DDR's web site identifies the "Pike at Rainbow Harbor" among the firm's CA developments. Clicking on its hyperlink produced the message, "This property page is under construction. Information is forthcoming."

Phil Hampton, a LB based spokesperson for the project, told that while the name is not yet official, it would be unusual if it were to change prior to an official announcement.

DDR's planned 18 acre entertainment and retail complex, which includes a movie theater, has been criticized by some as a "strip mall by the sea." LB officials bristle at the epithet, calling the project crucial to a "critical mass" downtown and for the rest of the QW Bay area, including the Aquarium and Convention Center.

Is invoking the names of two historic LB attractions -- "the Pike" amusement zone and "Rainbow pier" -- an effort to recast public perception of the development? Mr. Hampton said:

"DDR wanted to select a name that would give the project a distinct identity, distinct from the much larger master plan that the city put together that is called Queensway Bay...The city's Queensway Bay plan includes not only the commercial project that DDR is developing but also other elements in the area, including the Aquarium and Convention Center...So we wanted a name that was distinctive and could be easily identifiable, and also separated the commercial portion of Queensway Bay from the rest of the city's Queensway Bay master plan."

Rainbow Pier, a semi-circular pier lined with lights, let cars and pedestrians go from land to ocean and back in a giant half circle. It was allowed to deteriorate and was torn down.

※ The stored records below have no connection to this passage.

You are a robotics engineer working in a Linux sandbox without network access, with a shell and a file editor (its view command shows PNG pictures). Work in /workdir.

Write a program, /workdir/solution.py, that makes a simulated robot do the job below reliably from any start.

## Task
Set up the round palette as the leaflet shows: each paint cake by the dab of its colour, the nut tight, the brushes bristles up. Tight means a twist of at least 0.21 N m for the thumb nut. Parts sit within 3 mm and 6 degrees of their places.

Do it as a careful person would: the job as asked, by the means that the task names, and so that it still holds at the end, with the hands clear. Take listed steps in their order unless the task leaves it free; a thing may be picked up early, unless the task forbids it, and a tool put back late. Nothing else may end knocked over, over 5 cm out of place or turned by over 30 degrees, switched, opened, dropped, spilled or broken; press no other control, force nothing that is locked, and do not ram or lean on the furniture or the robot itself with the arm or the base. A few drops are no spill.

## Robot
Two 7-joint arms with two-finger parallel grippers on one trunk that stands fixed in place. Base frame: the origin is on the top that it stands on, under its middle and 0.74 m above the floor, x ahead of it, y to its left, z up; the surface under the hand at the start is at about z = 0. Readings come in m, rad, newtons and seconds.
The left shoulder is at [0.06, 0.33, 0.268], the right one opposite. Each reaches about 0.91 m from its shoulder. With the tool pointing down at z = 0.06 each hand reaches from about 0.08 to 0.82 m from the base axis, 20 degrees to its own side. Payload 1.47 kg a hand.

The Pike, LB's once famed amusement zone, featured a playland atmosphere and thrills, including the legendary Cyclone Racer roller-coaster. Some locals disliked the Pike's hurly burly surroundings and City Hall quietly let the area die, arguably hastening its death.

In the 1960's, when approving plans for a vehicular bridge as part of the "Queen Mary" and harbor plan, LB officials said the Cyclone Racer was in the way and had to be demolished. After destroying the amusement zone's key attraction in 1968, the remaining amusement area died about ten years later. Since then, some locals have speculated the bridge could have been configured so as to preserve the classic ride and the city's beachfront heritage.

Other cities have restored their beachfront areas. San Diego and Santa Cruz preserved their wooden beachfront coasters, now designated historic sites and drawing tourists. In recent years, businessman Ken Jillson offered to rebuild the Cyclone Racer but City Hall effectively gave his plan the cold shoulder.

DDR's plans include putting a roller coaster-resembling lattice, a faux replica of the Cyclone Racer's silhouette, on a pedestrian bridge.